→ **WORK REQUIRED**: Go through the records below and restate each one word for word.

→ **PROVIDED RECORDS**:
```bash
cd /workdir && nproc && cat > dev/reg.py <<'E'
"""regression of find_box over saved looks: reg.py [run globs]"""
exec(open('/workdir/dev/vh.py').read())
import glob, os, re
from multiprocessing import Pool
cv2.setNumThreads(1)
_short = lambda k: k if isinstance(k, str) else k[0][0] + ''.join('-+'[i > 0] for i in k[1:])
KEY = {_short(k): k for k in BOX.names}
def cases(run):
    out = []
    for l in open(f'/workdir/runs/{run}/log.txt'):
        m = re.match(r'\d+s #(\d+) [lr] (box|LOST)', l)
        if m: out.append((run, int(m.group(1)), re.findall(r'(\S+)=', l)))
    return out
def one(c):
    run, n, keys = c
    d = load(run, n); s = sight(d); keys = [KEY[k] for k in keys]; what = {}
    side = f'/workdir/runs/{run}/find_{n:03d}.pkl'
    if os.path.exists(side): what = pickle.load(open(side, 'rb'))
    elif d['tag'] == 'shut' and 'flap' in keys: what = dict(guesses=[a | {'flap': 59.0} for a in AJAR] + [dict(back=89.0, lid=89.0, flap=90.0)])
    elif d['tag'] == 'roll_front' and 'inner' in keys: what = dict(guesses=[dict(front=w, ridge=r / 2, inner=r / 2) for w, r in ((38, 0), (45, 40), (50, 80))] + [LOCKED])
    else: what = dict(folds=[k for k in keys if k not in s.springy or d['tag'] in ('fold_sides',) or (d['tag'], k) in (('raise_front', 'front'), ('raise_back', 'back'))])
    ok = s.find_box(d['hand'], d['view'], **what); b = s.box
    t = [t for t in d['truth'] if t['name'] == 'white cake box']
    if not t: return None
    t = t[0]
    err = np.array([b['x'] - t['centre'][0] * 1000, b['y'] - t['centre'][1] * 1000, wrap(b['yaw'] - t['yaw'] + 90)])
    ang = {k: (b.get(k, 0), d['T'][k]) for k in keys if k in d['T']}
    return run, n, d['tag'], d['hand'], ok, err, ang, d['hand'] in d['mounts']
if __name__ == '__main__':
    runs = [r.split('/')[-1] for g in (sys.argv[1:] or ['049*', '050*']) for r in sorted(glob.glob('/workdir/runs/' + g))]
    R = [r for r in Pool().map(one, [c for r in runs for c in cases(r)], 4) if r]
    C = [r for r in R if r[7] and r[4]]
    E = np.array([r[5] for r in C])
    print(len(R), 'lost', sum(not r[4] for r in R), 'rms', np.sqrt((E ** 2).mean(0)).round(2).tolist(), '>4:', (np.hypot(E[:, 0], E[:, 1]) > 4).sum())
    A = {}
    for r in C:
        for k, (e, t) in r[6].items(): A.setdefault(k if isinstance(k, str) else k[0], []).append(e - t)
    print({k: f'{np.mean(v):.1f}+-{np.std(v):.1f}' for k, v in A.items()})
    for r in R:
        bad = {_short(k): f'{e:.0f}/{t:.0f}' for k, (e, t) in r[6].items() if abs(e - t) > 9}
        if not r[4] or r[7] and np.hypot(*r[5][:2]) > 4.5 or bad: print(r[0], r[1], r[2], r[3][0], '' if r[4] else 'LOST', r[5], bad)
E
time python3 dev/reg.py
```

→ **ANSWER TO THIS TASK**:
```bash
cd /workdir && nproc && cat > dev/reg.py <<'E'
"""regression of find_box over saved looks: reg.py [run globs]"""
exec(open('/workdir/dev/vh.py').read())
import glob, os, re
from multiprocessing import Pool
cv2.setNumThreads(1)
_short = lambda k: k if isinstance(k, str) else k[0][0] + ''.join('-+'[i > 0] for i in k[1:])
KEY = {_short(k): k for k in BOX.names}
def cases(run):
    out = []
    for l in open(f'/workdir/runs/{run}/log.txt'):
        m = re.match(r'\d+s #(\d+) [lr] (box|LOST)', l)
        if m: out.append((run, int(m.group(1)), re.findall(r'(\S+)=', l)))
    return out
def one(c):
    run, n, keys = c
    d = load(run, n); s = sight(d); keys = [KEY[k] for k in keys]; what = {}
    side = f'/workdir/runs/{run}/find_{n:03d}.pkl'
    if os.path.exists(side): what = pickle.load(open(side, 'rb'))
    elif d['tag'] == 'shut' and 'flap' in keys: what = dict(guesses=[a | {'flap': 59.0} for a in AJAR] + [dict(back=89.0, lid=89.0, flap=90.0)])
    elif d['tag'] == 'roll_front' and 'inner' in keys: what = dict(guesses=[dict(front=w, ridge=r / 2, inner=r / 2) for w, r in ((38, 0), (45, 40), (50, 80))] + [LOCKED])
    else: what = dict(folds=[k for k in keys if k not in s.springy or d['tag'] in ('fold_sides',) or (d['tag'], k) in (('raise_front', 'front'), ('raise_back', 'back'))])
    ok = s.find_box(d['hand'], d['view'], **what); b = s.box
    t = [t for t in d['truth'] if t['name'] == 'white cake box']
    if not t: return None
    t = t[0]
    err = np.array([b['x'] - t['centre'][0] * 1000, b['y'] - t['centre'][1] * 1000, wrap(b['yaw'] - t['yaw'] + 90)])
    ang = {k: (b.get(k, 0), d['T'][k]) for k in keys if k in d['T']}
    return run, n, d['tag'], d['hand'], ok, err, ang, d['hand'] in d['mounts']
if __name__ == '__main__':
    runs = [r.split('/')[-1] for g in (sys.argv[1:] or ['049*', '050*']) for r in sorted(glob.glob('/workdir/runs/' + g))]
    R = [r for r in Pool().map(one, [c for r in runs for c in cases(r)], 4) if r]
    C = [r for r in R if r[7] and r[4]]
    E = np.array([r[5] for r in C])
    print(len(R), 'lost', sum(not r[4] for r in R), 'rms', np.sqrt((E ** 2).mean(0)).round(2).tolist(), '>4:', (np.hypot(E[:, 0], E[:, 1]) > 4).sum())
    A = {}
    for r in C:
        for k, (e, t) in r[6].items(): A.setdefault(k if isinstance(k, str) else k[0], []).append(e - t)
    print({k: f'{np.mean(v):.1f}+-{np.std(v):.1f}' for k, v in A.items()})
    for r in R:
        bad = {_short(k): f'{e:.0f}/{t:.0f}' for k, (e, t) in r[6].items() if abs(e - t) > 9}
        if not r[4] or r[7] and np.hypot(*r[5][:2]) > 4.5 or bad: print(r[0], r[1], r[2], r[3][0], '' if r[4] else 'LOST', r[5], bad)
E
time python3 dev/reg.py
```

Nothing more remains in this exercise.